Il balente di un tempo doveva resistere e vivere in un ambiente povero, duro e violento
La balentìa in Sardegna
La balentìa (rigorosamente con l’accento sulla i) è quell’insieme di comportamenti, regolati da istruzioni e “leggi” non scritte che caratterizzano un balente, ossia “unu chi balet” (“uno che vale”).
Tralasciando le interpretazioni romantiche che sono sfociate in versioni cinematografiche, letterarie e musicali, il fenomeno della balentìa ha caratterizzato gli ultimi 400 anni di storia della Sardegna, per ragioni storiche e culturali.
Spiegato in maniera precisa da Bachisio Bandinu, come caratteristica di una persona (il balente) “che riesce a resistere e vivere in un ambiente povero, aspro, duro e violento”, la balentìa nasce e si sviluppa come risposta al malessere sociale dettato da alcuni fattori tipici nell’isola:
– Una geografia aspra che non dà luogo a interazioni costanti tra i pochi abitanti;
-Lacune istituzionali incolmabili, dovuta ai cambi continui di meris e barones (padroni e baroni) che facevano il bello e il cattivo tempo e, perciò, accrescevano la sfiducia verso chi stava al di sopra;
-Una serie di regole non scritte, il famoso Codice barbaricino del mondo agropastorale, che fa leva sulla vendetta come fonte sicura di giustizia quando le cose non vanno nel senso giusto.
In pratica, la balentìa è la caratteristica dell’uomo “forte” che, avendo subito un’ingiustizia, difende il proprio onore con un altro sopruso volto a ripagarlo del danno ricevuto.
Un furto di bestiame, quindi la perdita della fonte di sussistenza di una famiglia, si ripaga con un furto equipollente, la perdita violenta di un familiare con una perdita simile eccetera.
Se poi a questo si aggiunge la mancanza di volontà di cambiare le cose quando le istituzioni sembrano distanti, ecco che la figura del balente viene quasi deificata e il suo mito ingigantito. Quando nel XVII secolo la Sardegna venne ceduta dalla Spagna al ducato di Savoia, i vari viceré che si susseguirono si resero immediatamente conto della piaga del banditismo e dei balentes. Questi, a loro volta, venivano persino protetti dalle istituzioni locali a scapito della giustizia “imposta dall’alto”, cioè straniera.

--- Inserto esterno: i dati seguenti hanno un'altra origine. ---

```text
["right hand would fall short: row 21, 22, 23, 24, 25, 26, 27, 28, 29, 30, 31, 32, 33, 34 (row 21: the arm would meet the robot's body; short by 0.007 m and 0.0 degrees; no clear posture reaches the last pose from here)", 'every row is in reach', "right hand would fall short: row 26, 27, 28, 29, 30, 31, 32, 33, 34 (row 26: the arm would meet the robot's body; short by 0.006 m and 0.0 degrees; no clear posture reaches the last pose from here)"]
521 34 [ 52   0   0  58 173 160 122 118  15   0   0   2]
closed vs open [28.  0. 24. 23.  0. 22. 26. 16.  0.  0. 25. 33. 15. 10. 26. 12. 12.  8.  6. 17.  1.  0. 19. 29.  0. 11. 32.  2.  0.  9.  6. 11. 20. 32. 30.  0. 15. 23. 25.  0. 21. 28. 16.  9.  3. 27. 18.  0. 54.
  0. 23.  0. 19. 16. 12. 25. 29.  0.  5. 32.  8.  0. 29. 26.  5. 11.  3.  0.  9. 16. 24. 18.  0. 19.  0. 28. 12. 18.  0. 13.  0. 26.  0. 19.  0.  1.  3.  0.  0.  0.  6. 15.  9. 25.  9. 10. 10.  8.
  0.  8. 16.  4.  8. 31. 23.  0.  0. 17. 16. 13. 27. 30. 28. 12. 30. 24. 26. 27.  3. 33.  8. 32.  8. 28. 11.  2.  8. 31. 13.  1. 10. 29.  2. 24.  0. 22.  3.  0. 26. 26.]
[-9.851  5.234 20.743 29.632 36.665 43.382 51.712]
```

In quelle realtà sociali in cui le istituzioni latitavano e sembrava che i singoli fossero alla loro mercè, una persona che non accettava supinamente l’ambiente duro, violento e povero risultava una persona di valore, un balente.
Sfortunatamente, questi atteggiamenti hanno favorito storicamente i sospetti e l’invidia tra le persone, che spesso si trasformavano in odio profondo e rancore impedendo così la convivenza pacifica. Da qui, poi, a tensioni costanti che sfociavano in regresso sociale, malessere e delitti, il passo era alquanto breve.
Cos’è rimasto oggi?
Oggi molti adolescenti sardi, pur connessi col mondo globale grazie a internet e ai social, riproducono atteggiamenti propri di nonni e bisnonni arrivando sino a portarsi dietro la pistola in una festa di paese. Questo conferma quanto il codice barbaricino continui ad essere presente, in alcune zone, anche nella società del terzo millennio.